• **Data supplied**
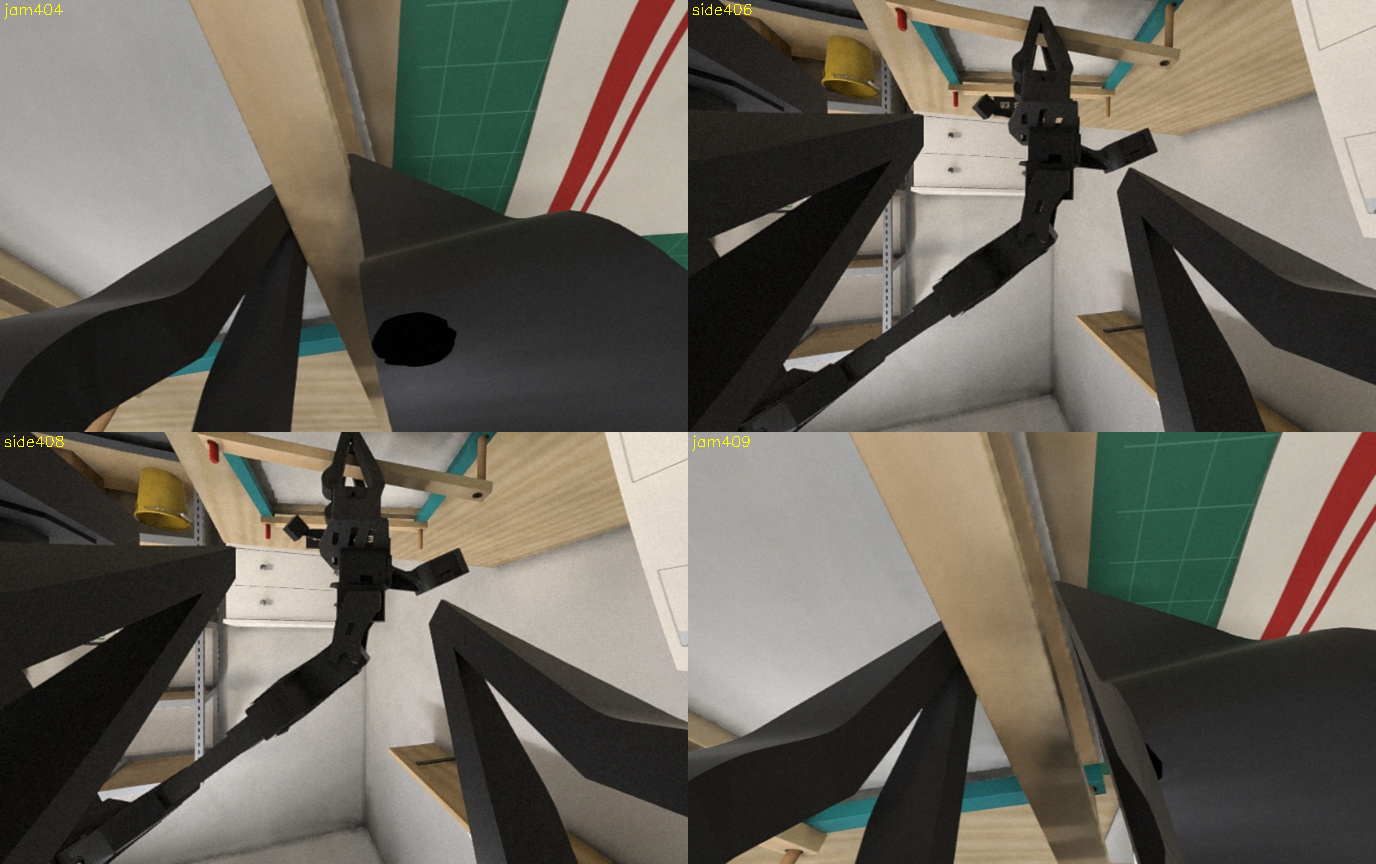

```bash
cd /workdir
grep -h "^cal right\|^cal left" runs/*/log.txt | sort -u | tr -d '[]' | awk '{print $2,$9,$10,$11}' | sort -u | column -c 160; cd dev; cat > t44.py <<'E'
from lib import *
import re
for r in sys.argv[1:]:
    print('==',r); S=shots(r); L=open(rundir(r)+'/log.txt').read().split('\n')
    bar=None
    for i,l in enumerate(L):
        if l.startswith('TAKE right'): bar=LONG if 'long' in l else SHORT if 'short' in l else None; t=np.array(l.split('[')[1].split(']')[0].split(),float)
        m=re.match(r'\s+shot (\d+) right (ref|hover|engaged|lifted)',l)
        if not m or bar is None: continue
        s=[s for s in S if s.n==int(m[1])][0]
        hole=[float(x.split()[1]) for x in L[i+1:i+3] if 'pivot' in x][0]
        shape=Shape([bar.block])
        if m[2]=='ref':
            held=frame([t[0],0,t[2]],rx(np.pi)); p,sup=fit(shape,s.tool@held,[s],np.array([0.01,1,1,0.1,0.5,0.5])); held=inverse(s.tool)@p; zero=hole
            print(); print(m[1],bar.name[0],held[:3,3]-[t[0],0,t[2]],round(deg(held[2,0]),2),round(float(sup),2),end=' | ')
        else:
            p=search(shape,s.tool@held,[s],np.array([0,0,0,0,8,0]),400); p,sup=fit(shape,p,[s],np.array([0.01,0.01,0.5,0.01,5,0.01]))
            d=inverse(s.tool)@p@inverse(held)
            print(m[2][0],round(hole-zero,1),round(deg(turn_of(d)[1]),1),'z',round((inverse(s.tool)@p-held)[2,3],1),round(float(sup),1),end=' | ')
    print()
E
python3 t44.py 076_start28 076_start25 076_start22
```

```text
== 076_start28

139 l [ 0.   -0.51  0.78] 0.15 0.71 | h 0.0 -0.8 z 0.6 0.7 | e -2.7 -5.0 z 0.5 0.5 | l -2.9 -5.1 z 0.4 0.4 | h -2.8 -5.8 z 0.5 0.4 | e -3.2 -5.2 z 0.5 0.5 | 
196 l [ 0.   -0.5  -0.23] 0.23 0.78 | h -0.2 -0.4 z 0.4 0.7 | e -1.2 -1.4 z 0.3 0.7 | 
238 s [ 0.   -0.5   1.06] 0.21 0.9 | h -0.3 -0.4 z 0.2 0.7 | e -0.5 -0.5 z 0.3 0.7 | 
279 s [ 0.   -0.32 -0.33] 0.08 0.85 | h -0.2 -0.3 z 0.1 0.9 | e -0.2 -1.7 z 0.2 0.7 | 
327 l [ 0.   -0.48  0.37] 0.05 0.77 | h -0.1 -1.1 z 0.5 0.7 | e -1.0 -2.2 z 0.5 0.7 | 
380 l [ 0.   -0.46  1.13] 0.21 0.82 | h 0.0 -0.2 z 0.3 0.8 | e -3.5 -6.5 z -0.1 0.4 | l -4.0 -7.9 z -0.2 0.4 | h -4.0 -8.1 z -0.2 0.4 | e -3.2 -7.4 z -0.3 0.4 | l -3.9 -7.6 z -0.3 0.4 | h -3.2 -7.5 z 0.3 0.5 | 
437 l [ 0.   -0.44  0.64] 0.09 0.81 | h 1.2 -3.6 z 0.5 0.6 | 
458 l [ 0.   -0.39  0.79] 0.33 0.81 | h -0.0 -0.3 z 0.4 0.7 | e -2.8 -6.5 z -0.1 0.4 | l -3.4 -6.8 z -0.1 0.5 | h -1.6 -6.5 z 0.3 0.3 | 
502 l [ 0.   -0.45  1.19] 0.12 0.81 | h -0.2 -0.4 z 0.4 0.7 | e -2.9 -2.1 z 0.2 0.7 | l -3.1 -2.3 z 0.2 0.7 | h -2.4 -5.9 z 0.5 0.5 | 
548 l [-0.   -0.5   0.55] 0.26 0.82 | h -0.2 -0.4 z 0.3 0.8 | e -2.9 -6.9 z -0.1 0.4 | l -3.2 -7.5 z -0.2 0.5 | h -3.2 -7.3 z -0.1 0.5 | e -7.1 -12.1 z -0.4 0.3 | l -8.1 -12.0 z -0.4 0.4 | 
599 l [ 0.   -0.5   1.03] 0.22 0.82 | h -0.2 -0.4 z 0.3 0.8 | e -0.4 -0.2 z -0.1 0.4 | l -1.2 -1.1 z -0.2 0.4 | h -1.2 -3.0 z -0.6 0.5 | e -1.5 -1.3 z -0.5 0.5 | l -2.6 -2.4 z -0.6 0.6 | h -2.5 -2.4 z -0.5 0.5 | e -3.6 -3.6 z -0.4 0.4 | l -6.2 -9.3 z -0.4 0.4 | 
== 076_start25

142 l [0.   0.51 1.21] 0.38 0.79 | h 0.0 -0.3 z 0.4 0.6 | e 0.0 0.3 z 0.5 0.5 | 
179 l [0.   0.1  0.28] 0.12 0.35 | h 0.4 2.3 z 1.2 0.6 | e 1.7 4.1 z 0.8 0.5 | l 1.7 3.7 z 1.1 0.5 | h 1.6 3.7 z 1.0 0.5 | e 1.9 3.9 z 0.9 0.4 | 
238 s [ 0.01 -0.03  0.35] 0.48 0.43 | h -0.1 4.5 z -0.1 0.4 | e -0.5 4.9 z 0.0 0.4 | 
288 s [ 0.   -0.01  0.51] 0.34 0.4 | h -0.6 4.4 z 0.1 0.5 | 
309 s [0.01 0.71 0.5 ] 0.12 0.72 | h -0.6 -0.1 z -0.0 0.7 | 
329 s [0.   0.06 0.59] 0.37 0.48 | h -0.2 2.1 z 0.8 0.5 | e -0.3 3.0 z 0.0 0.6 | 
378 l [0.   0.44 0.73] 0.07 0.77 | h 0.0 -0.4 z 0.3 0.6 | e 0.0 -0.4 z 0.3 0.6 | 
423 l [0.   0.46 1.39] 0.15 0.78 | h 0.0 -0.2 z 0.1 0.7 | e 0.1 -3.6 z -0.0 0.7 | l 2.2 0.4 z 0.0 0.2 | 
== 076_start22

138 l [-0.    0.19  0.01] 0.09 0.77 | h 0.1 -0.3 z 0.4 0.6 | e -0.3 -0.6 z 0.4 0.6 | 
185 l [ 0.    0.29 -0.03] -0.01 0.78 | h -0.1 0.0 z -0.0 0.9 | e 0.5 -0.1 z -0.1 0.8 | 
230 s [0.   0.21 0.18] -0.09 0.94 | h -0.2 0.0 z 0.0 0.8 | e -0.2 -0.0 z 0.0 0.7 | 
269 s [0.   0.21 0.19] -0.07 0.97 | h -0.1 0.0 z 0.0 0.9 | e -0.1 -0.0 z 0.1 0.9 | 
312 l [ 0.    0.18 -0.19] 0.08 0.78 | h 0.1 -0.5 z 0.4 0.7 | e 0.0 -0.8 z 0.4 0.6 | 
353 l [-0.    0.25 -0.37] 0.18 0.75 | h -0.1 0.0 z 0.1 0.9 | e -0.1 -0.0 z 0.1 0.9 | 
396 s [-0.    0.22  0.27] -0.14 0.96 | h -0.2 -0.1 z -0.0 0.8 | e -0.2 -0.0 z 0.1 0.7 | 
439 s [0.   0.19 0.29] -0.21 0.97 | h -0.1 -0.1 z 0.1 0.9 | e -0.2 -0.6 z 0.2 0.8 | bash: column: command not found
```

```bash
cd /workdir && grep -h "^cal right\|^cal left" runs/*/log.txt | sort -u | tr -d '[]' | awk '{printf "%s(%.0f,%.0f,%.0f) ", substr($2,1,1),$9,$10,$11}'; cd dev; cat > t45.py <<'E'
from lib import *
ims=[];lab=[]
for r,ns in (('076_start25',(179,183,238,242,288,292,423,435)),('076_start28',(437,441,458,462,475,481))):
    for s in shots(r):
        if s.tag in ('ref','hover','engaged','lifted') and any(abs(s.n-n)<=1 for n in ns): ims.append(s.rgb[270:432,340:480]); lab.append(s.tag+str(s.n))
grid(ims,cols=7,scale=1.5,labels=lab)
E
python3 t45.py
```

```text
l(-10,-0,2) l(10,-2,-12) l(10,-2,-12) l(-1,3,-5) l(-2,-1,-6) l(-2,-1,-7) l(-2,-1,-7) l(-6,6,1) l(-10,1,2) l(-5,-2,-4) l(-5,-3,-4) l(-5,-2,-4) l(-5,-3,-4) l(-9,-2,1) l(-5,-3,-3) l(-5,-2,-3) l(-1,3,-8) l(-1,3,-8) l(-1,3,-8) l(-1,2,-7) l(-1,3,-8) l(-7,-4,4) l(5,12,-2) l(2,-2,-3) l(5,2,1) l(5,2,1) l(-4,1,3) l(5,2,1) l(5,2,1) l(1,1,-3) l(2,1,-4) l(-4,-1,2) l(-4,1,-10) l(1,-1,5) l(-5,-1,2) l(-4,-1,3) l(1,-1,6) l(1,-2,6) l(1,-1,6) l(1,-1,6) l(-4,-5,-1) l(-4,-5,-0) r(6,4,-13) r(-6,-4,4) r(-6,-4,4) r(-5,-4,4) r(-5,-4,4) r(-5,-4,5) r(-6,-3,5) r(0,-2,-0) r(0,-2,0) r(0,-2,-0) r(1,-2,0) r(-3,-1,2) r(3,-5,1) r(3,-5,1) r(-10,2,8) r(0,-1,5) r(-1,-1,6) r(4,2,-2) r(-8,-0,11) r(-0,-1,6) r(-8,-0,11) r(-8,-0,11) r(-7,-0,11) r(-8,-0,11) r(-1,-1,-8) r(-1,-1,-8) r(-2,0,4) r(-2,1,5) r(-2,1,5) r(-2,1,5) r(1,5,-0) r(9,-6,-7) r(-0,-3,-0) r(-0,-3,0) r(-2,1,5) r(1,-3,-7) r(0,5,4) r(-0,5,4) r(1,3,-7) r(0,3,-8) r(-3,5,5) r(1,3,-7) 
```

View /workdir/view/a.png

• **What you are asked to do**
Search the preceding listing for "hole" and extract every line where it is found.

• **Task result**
        hole=[float(x.split()[1]) for x in L[i+1:i+3] if 'pivot' in x][0]
            held=frame([t[0],0,t[2]],rx(np.pi)); p,sup=fit(shape,s.tool@held,[s],np.array([0.01,1,1,0.1,0.5,0.5])); held=inverse(s.tool)@p; zero=hole
            print(m[2][0],round(hole-zero,1),round(deg(turn_of(d)[1]),1),'z',round((inverse(s.tool)@p-held)[2,3],1),round(float(sup),1),end=' | ')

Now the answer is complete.